I’ve recently stopped reminding him of stuff and he now tells me I’ve pushed him out. Trying to make him see how reasonable I’ve been and how much I try to include him. I always invite him to days out and let him swap or take him extra if there is family get togethers or birthdays on his side.

do I stand any sort of chance in court to keep the agreement as it it?

OP posts:
DustyLee123 · 16/11/2023 06:51

Have you spoken to the school nurse for advice? I’d be wanting the ex’s past history taken into account, and someone to look at the child’s best interests,

Ostryga · 16/11/2023 07:20

You need a solicitor. Make sure you are documenting everything and keeping records for proof.

Does he pay CMS? My first thought was that he’s read that he doesn’t need to pay if it’s 50/50.

I would also take a big step back from him, I know you’re protecting your son, but he sounds useless at best and abusive at worst. Continue with regular contact, but you do need to instruct a solicitor on your behalf now. Get ahead of the game, and don’t tell him as he’s likely to get worse if you do.

Santaiswashinghissleigh · 16/11/2023 07:23

Tell him when a judge had had him drug tested he can see ds... Let him go to court...

wildwestpioneer · 16/11/2023 07:26

I was initially going to say trial it again, until I read about the drugs and alcohol. I agree with a pp, I'd let him take you to court and ask him for drugs tests etc.

Also next time you feel threatened and he turns up in your doorstep inform the police. Any judge won't take kindly to someone who has a history of this behaviour

Justice1975 · 08/10/2024 18:08

We had an order in place that my ex said he was happy with but then within weeks of the order being made he kept threatening to making applications to vary the order if I didn't give in to 5050. He would then make applications to vary the order and then withdrawing half way through proceedings and reapplying, costing me time and money that should have been spent on my daughter. I kept everything to show how he was behaving. Despite all of this the social worker didn't care about the history, went against my daughter's (9YO) wishes, and recommended 5050. It was as though I had to show why it shouldn't go to 5050 rather than him show why it should. The judge admitted he hadn't had time to read the bundle and awarded 5050 because of the social worker. In my experience the courts just don't care. It's about parents rights, not the child's, and a court order isn't worth the paper it's written on.
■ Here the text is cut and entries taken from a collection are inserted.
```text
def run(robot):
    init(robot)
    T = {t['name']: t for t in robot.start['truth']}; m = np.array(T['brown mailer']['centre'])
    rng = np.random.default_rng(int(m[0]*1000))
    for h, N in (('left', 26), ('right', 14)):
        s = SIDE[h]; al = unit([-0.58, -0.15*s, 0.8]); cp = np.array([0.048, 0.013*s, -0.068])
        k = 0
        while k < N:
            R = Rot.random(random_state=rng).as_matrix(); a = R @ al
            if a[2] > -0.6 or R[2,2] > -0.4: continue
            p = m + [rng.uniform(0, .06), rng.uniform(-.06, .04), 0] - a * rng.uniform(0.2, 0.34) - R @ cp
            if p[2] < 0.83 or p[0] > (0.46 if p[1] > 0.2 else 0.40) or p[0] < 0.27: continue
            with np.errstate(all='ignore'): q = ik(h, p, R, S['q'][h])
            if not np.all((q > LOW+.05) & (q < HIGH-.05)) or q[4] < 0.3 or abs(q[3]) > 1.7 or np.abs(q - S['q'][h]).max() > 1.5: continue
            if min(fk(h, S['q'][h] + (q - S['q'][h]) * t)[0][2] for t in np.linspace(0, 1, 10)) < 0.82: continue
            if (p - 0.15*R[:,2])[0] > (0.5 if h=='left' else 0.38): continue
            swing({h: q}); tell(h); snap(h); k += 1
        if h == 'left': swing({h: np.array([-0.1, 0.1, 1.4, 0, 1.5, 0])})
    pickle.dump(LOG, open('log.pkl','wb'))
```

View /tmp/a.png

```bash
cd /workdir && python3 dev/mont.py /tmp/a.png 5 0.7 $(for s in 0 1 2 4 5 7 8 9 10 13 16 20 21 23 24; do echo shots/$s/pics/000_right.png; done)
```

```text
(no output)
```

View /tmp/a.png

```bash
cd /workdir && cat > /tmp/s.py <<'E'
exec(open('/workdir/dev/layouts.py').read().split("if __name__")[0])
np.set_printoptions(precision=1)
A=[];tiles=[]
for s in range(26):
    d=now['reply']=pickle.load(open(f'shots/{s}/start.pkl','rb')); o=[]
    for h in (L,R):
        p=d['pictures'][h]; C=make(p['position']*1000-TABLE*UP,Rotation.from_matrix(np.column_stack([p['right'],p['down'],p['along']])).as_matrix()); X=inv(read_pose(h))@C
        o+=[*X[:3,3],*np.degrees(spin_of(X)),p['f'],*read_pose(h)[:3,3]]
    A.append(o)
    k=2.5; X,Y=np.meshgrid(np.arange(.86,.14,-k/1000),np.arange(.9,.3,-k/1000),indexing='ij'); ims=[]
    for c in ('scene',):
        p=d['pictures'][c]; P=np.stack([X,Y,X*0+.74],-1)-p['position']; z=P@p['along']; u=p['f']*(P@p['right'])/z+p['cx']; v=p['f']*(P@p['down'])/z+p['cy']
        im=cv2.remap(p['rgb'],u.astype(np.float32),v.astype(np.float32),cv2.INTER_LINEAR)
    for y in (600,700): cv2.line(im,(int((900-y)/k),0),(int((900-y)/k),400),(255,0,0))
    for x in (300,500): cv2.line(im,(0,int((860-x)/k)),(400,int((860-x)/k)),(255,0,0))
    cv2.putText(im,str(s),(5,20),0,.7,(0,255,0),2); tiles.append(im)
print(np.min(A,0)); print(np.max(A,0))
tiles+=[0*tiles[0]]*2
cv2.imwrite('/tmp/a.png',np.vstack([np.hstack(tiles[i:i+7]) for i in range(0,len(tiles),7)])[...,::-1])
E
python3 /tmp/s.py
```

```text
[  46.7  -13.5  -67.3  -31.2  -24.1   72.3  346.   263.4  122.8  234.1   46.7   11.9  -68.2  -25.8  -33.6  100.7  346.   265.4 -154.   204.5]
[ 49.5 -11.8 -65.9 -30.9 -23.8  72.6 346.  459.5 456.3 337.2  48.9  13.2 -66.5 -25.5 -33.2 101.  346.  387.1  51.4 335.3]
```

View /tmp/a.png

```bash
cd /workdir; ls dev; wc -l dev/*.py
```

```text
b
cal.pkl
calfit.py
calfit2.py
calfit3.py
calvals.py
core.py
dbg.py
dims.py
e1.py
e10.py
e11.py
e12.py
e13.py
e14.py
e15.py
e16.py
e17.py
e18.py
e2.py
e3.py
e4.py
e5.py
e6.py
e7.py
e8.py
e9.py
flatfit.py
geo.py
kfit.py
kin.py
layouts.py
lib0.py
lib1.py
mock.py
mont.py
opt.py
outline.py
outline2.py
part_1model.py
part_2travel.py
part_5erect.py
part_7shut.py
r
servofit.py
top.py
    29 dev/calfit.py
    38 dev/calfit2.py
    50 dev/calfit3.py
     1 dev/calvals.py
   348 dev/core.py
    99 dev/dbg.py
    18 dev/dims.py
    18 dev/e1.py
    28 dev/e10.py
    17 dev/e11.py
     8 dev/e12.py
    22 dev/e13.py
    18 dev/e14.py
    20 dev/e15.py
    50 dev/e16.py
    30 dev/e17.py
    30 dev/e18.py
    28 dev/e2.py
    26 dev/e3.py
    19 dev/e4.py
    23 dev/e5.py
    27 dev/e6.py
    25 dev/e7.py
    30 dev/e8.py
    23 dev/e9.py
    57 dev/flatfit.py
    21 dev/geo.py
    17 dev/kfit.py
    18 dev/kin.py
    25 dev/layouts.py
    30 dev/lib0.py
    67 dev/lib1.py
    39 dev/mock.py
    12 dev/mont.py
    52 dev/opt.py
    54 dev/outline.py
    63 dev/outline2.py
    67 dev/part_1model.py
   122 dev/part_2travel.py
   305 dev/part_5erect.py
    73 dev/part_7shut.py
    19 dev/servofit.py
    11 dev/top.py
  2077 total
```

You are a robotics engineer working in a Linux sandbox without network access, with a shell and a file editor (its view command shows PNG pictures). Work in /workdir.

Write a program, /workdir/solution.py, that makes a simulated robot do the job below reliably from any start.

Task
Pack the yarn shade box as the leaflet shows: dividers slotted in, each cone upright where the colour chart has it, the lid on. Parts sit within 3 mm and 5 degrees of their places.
Lincoln24 · 08/10/2024 18:13

The most important information in your post is about the drugs and alcohol use and the abuse towards you.
Most of the rest of your arguments - that you've done all the parenting until now, that he doesn't read with him or go to school events - won't carry much weight in court.
As pp said, it's often about proving that 50/50 won't work.

FlingThatCarrot · 08/10/2024 18:15

50/50 almost never benefits the child. Stability of a main home is much better.

Then add that one hoke is with an abusive druggie? I would pack up and kove and not contact him again. Who needs such a loser in their life.

Justice1975 · 08/10/2024 18:52

Always about getting that magic 5050 so there is no maintenance to pay, but the professionals seem to be scared to say it. Maybe the courts should enforce a government parents app whereby both parents must contribute a percentage of their wages, (regardless of where child spends time at) and it can only be spent on specific items for the children such as clubs and uniforms. In the unlikely event there is anything left in the app when the child reaches 16, it goes into the childs bank account! If it's a percentage then it's relative to wages?